What happens when people begin using AI for work?
New research on employee skill and performance uncovers a paradox for using AI.
What happens when an employee who does cognitive work, like writing or coding, begins to use AI? Should we expect to see more productivity and better quality work?
Two new Cowles Foundation Discussion Papers from Yale's Nisheeth K. Vishnoi and collaborators examine these questions using economic models to understand the impact of individuals' choices to use AI at work.
To understand what happens to a person’s performance when they begin to use AI, Vishnoi and Lingxiao Huang of Nanjing University examined the incentives to use AI.
The key to the question depends on something unexpected and varied throughout the workforce: a person’s skills prior to their use of AI.
If a person’s skills in a certain area start out at a low level, they are rationally incentivized to use AI. But skills improve through practice and erode without it. So the more a person relies on AI, the further their skills degrade, which induces the need for more AI use, and the degradation cycle repeats.

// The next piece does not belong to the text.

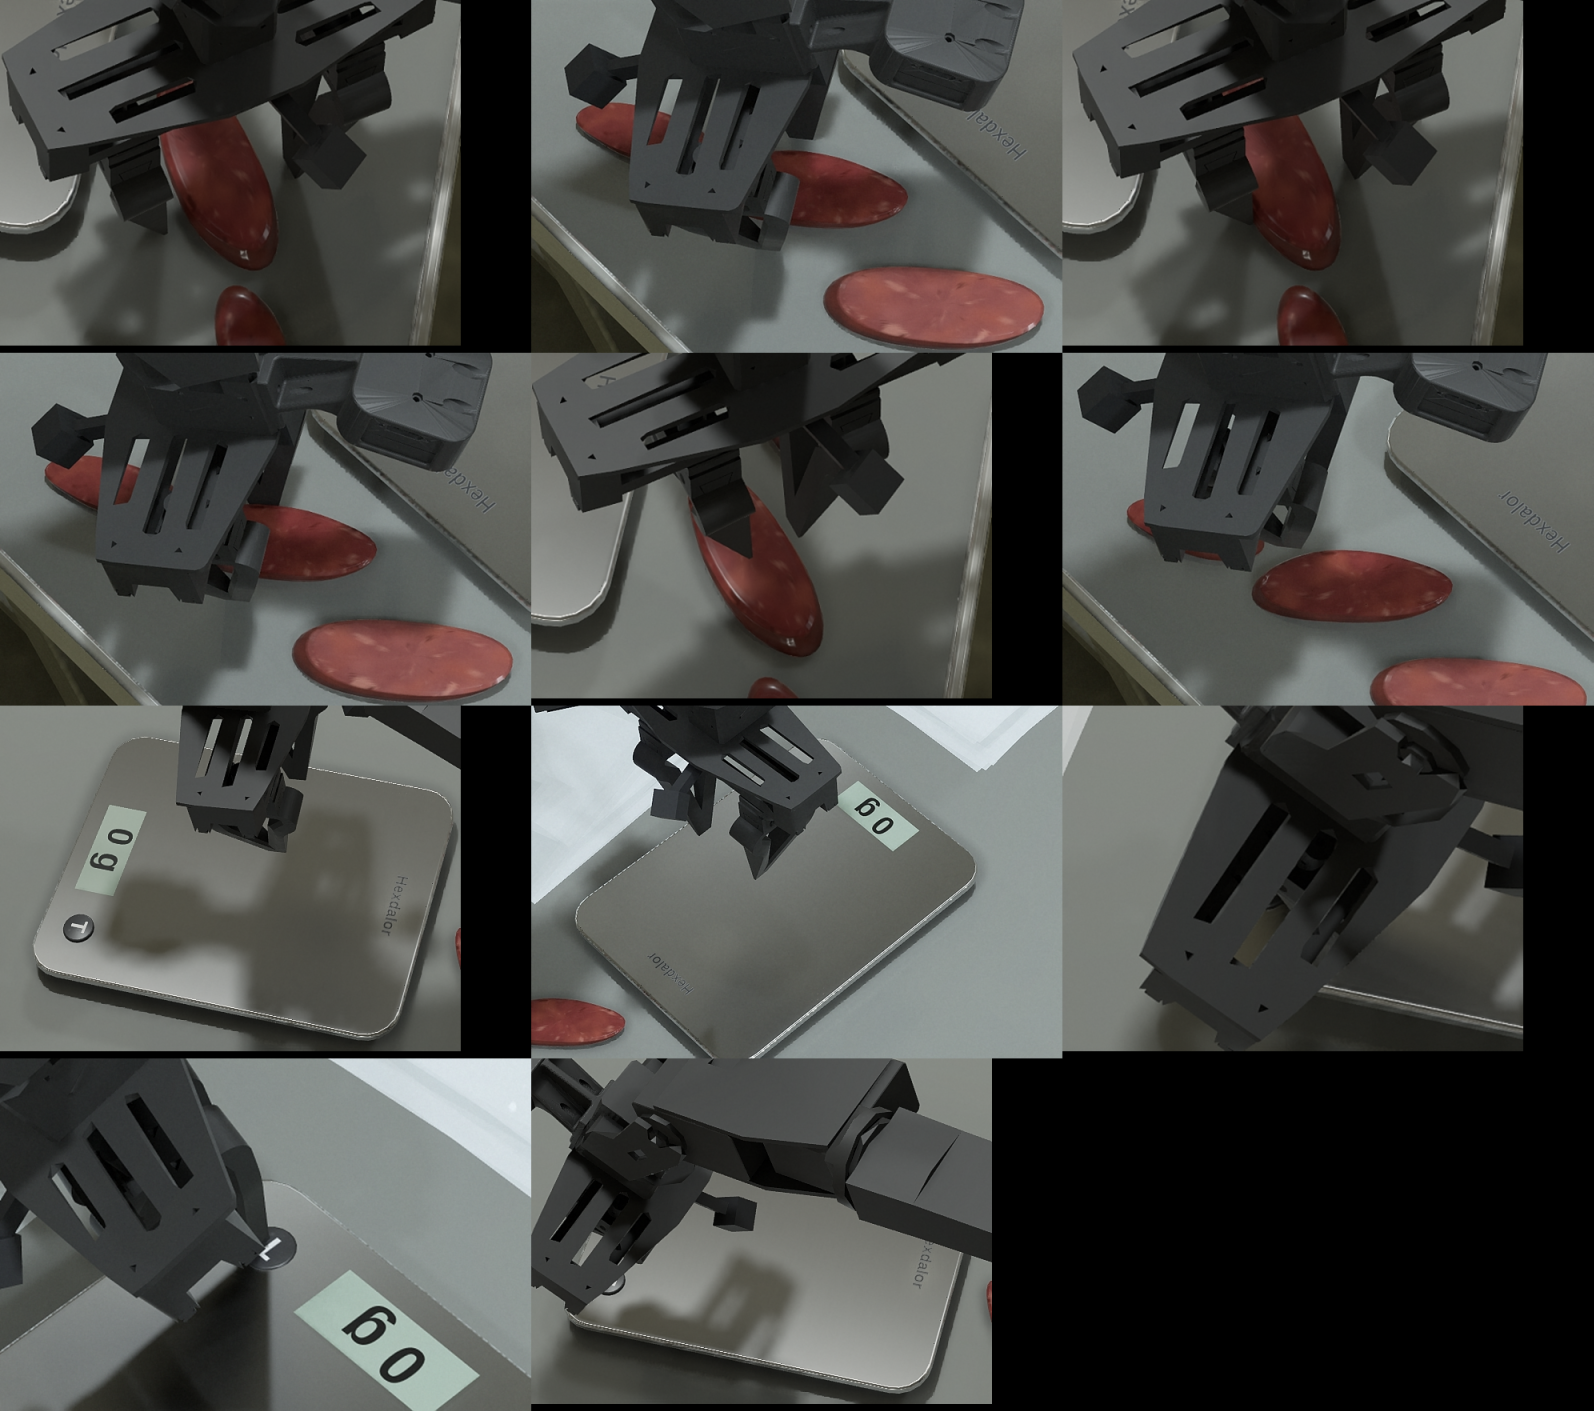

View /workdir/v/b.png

A "high-skill" person stays capable and independent, while a "low-skill" person becomes persistently dependent on AI. As with any technology, advancements in AI evolve the behaviors of the users. Vishnoi’s work shows that as AI models improve, the gap between high and low skill workers is exacerbated.
Most importantly, the authors find that the skill degradation from AI use actually lowers people’s overall performance compared with the no-AI scenario.
Improving AI capability can amplify short-term gains while inducing persistent long-run losses in both human skill and task performance, even under fully rational, performance-driven behavior.
But for which tasks do people rationally choose the short-term productivity boost of AI?
A paper that Vishnoi also co-authored with Huang, as well as Wenyang Xiao, models the decisions by workers for which tasks to use AI assistance and how carefully to monitor the output. In their paper, workers choose between manual work, AI assistance with verification, or complete delegation to AI with no verification.
In the authors' model, people choose between these three options based on their own incentives for efficiency of completing their work, balanced with the quality of the output. The assumption is that their employer cares only about the work produced, not how the sausage is made.
The authors note that that workers lean on AI more for hard or uncertain tasks, and less when things are easy or certain.
Their model finds that employers benefit from having employees who are good at evaluating AI outputs: their quality improves, and they may even meet standards they couldn't reach before.
Workers who are less skilled at verification, however, might hand off more to AI than they should and will inadvertently create lower quality work. The employer ends up worse off as a result.
More broadly, AI changes not just how well people work, but what it means to be a good worker, making the ability to oversee and evaluate AI outputs a central determinant of quality, alongside underlying task skill.
Taken together, the two papers show how AI can create systems where individually rational behavior leads to worse outcomes collectively.